Pangan Komoditas Strategis

Menetapkan konsumsi beras rata-rata penduduk Indonesia secara sembarangan bisa berakibat fatal. Pasalnya, data konsumsi beras maupun produksi beras mempunyai makna strategis bagi ketahanan pangan nasional.

Pengambilan keputusan untuk merancang program yang didasarkan pada data yang salah tentu berdampak negatif. Di negeri ini konon segala macam data tersedia, namun yang sulit dicari adalah data yang benar. Karena produksi beras nasional selalu terkait dengan luas tanam, luas panen, asumsi kehilangan produksi bila terjadi bencana kekeringan atau banjir dan sebagainya.

Kemudian, semua itu akan berdampak pada penyediaan pupuk, benih, pestisida, dan selanjutnya pada pengadaan stok Bulog serta rencana impor bila memang diperlukan. Apabila perencanaan didasarkan pada data yang tidak sahih, rentetan kerugiannya sungguh tak terbayangkan.

Apabila kebutuhan pangan rakyat tidak dipenuhi, akan muncul malapetaka. Pada 1960-an bangsa kita pernah mengalami kesulitan pangan, rakyat antre untuk mendapatkan pangan. Sebagian masyarakat makan gaplek, tiwul, atau bulgur, bukan nasi. Saat ini pun secara insidental kita masih melihat antre saat bantuan pemerintah datang untuk masyarakat miskin.

Ketidaktahanan pangan masih tetap menjadi problem yang menghadang di depan mata dan dapat menimbulkan instabilitas politik maupun sosial. Apa yang menjadi kerisauan bangsa ini adalah hampir seluruh penduduknya gemar makan nasi. Tiga hal penting yang harus diperhatikan dalam penyelenggaraan pangan nasional adalah kedaulatan, kemandirian, dan ketahanan. Penyelenggaraan pangan mempunyai tujuan utama yakni pemenuhan konsumsi pangan masyarakat.

Kedaulatan pangan dimaknai sebagai hak bangsa dan negara untuk menentukan kebijakan pangan.

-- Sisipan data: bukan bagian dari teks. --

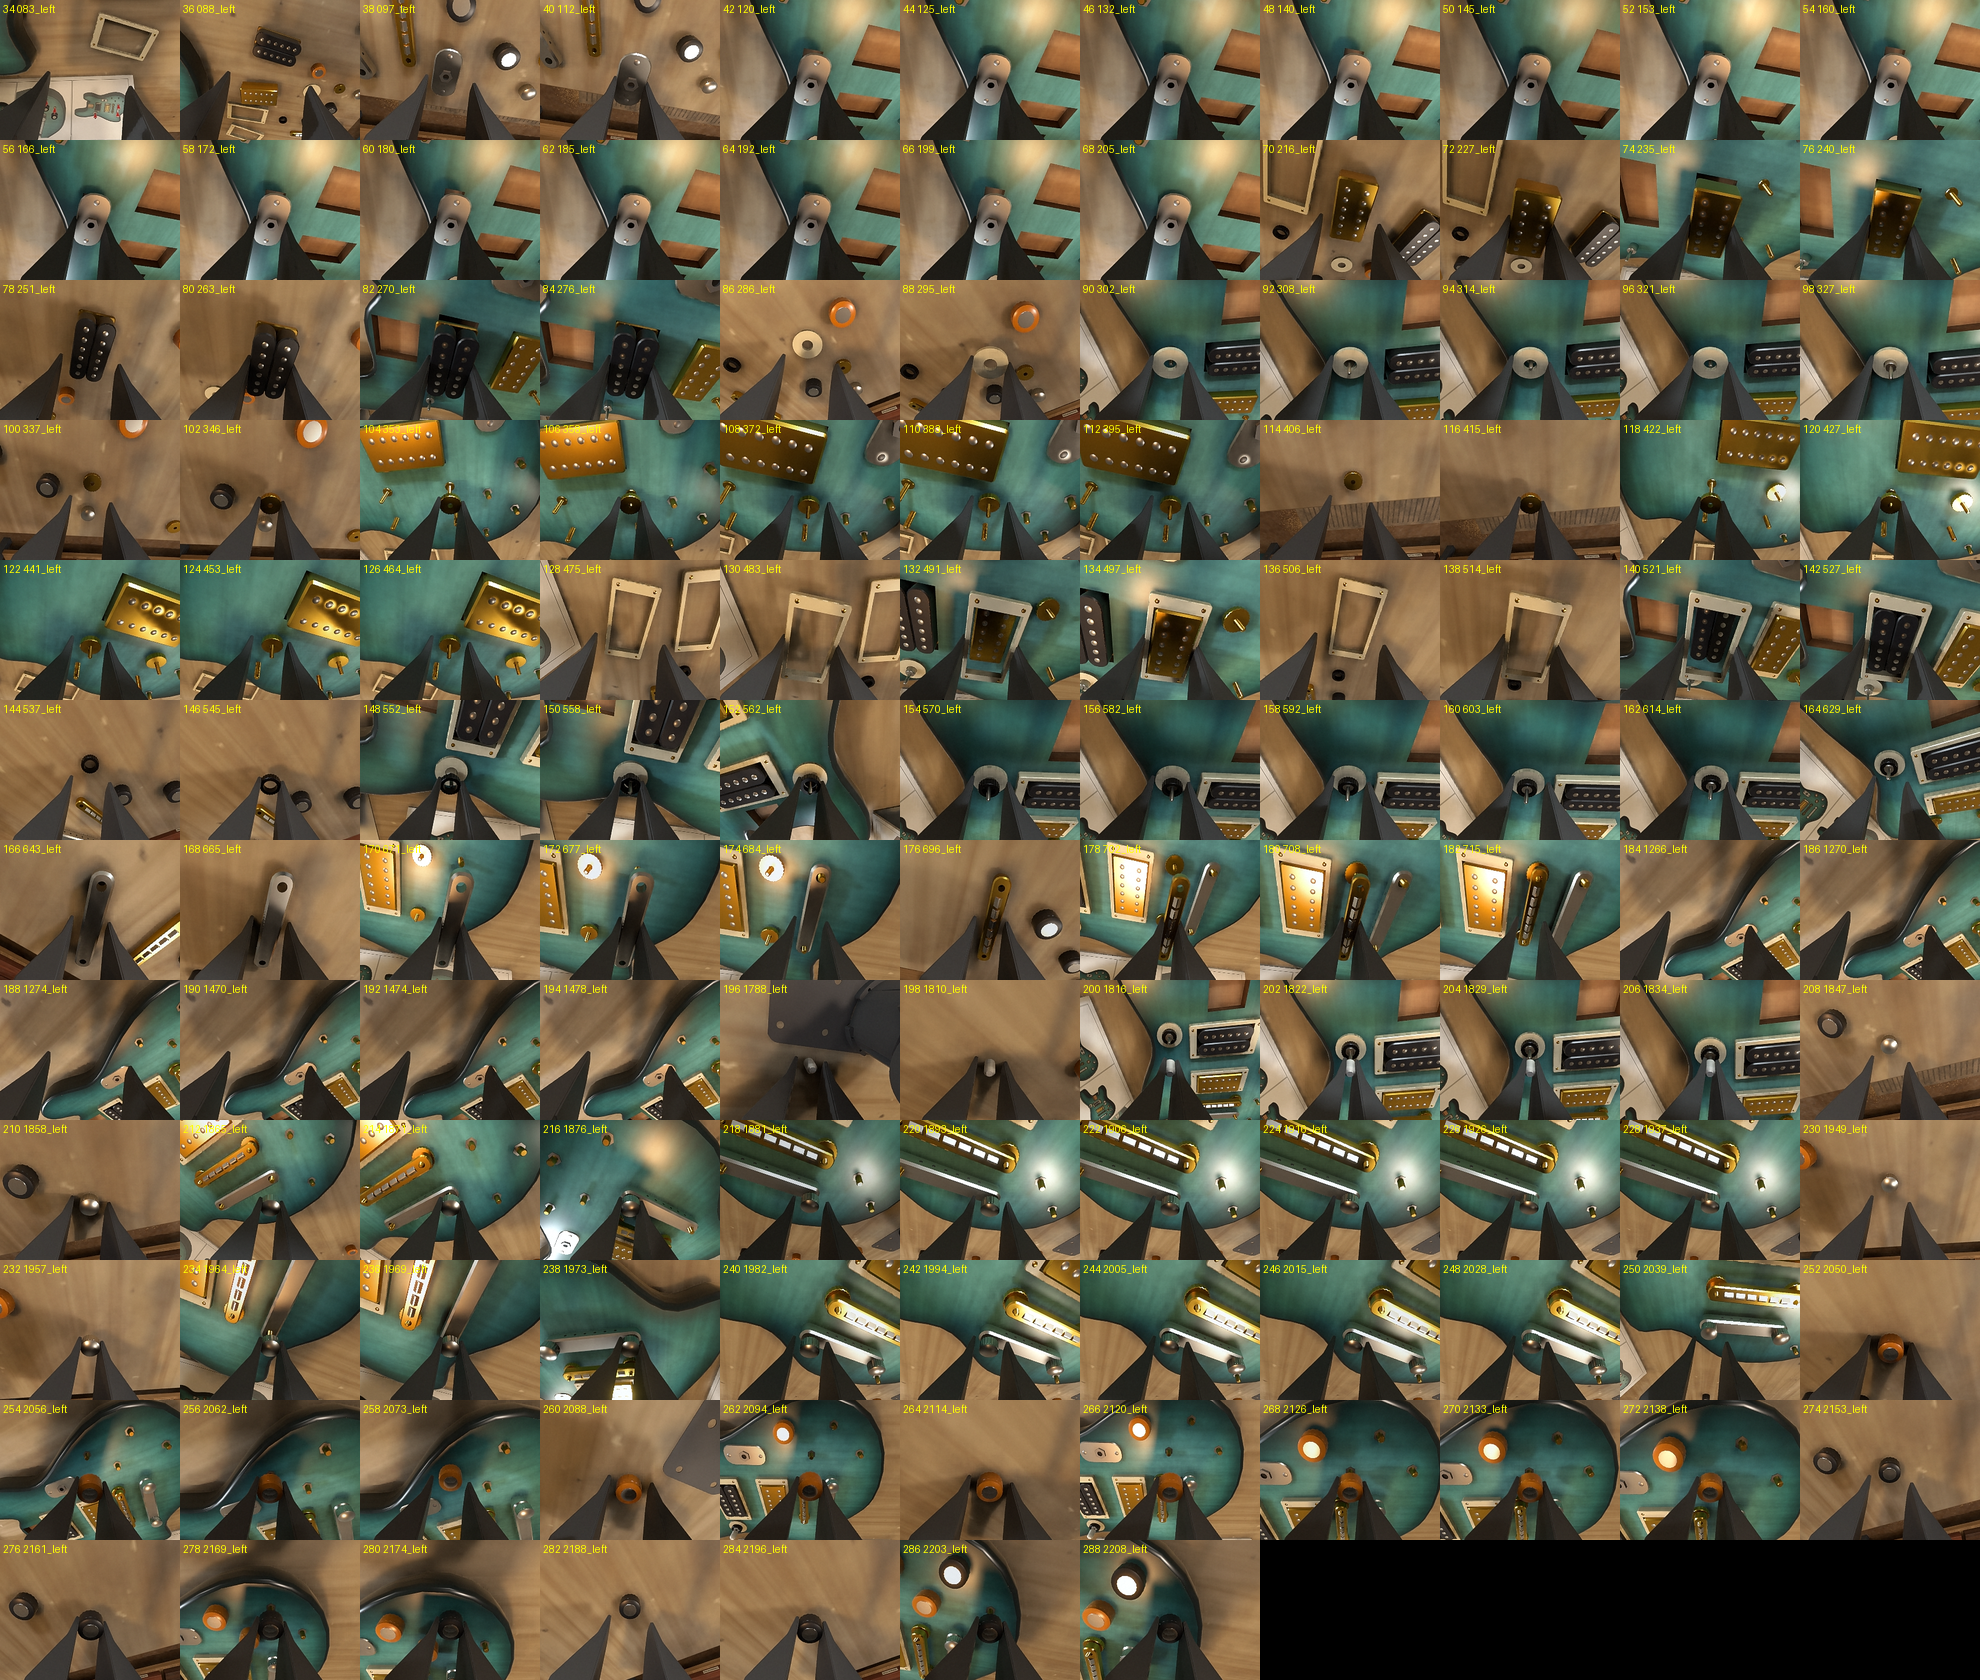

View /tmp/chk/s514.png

Termasuk di dalamnya hak masyarakat untuk menghidupkan potensi sumber daya lokal dalam produksi pangan. Sementara pengertian kemandirian pangan adalah menyangkut kemampuan negara dan bangsa memproduksi pangan dari dalam negeri untuk seoptimal mungkin dapat menjamin pemenuhan pangan penduduk.

Yang terakhir ketahanan pangan, ini lebih menyangkut pada aspek terpenuhinya pangan bagi negara dan perseorangan sehingga tercapai derajat hidup sehat, aktif, dan produktif. Ketahanan pangan mempunyai dimensi ketersediaan (produksi), akses (daya beli), stabilitas (sepanjang waktu), dan konsumsi (untuk kesehatan).

Produksi padi memperoleh perhatian utama karena kebutuhan dalam negeri yang luar biasa banyak. Para penyuluh pertanian selama ini lebih fokus pada produksi beras sehingga pangan sumber karbohidrat lain nyaris kurang mendapat perhatian.

Mereka yang digdaya dalam pangan dapat menggunakan kekuatan pangannya sebagai senjata untuk mengembargo (menyetop ekspor pangan) ke negara-negara lain yang tidak sejalan garis politiknya. Kedua, negara maju dengan sumber daya alam terbatas seperti Singapura atau Jepang.

Dua negara tersebut dapat dikatakan tidak mampu berswasembada pangan, namun ketahanan pangannya jauh lebih tinggi dibandingkan negara kita. Kita barangkali termasuk sebagai negara tipe ketiga, yaitu belum dapat disebut sebagai negara maju dan sekaligus masih mempunyai persoalan besar di bidang ketahanan pangan meski memiliki kekayaan sumber daya alam melimpah.

Laporan dari Food Insecurity and Vulnerable Atlas (WFP, 2010) menyebutkan terdapat 100 dari 346 kabupaten/kota di Indonesia yang tergolong daerah rawan pangan. Ciri wilayah rawan pangan adalah tingginya persentase kemiskinan, gizi kurang, serta buruknya infrastruktur.

Di dunia ini pemakan nasi bukan hanya bangsa Indonesia, tetapi kita adalah yang tertinggi. Per kapita per tahun konsumsi beras di Malaysia sekitar 80 kg, Thailand 70 kg, Jepang 50 kg, Korea 40 kg, dan Indonesia 115 kg. Kita merasa belum kenyang kalau belum makan nasi, yang kini menjadi pangan pokok paling favorit bagi masyarakat Indonesia.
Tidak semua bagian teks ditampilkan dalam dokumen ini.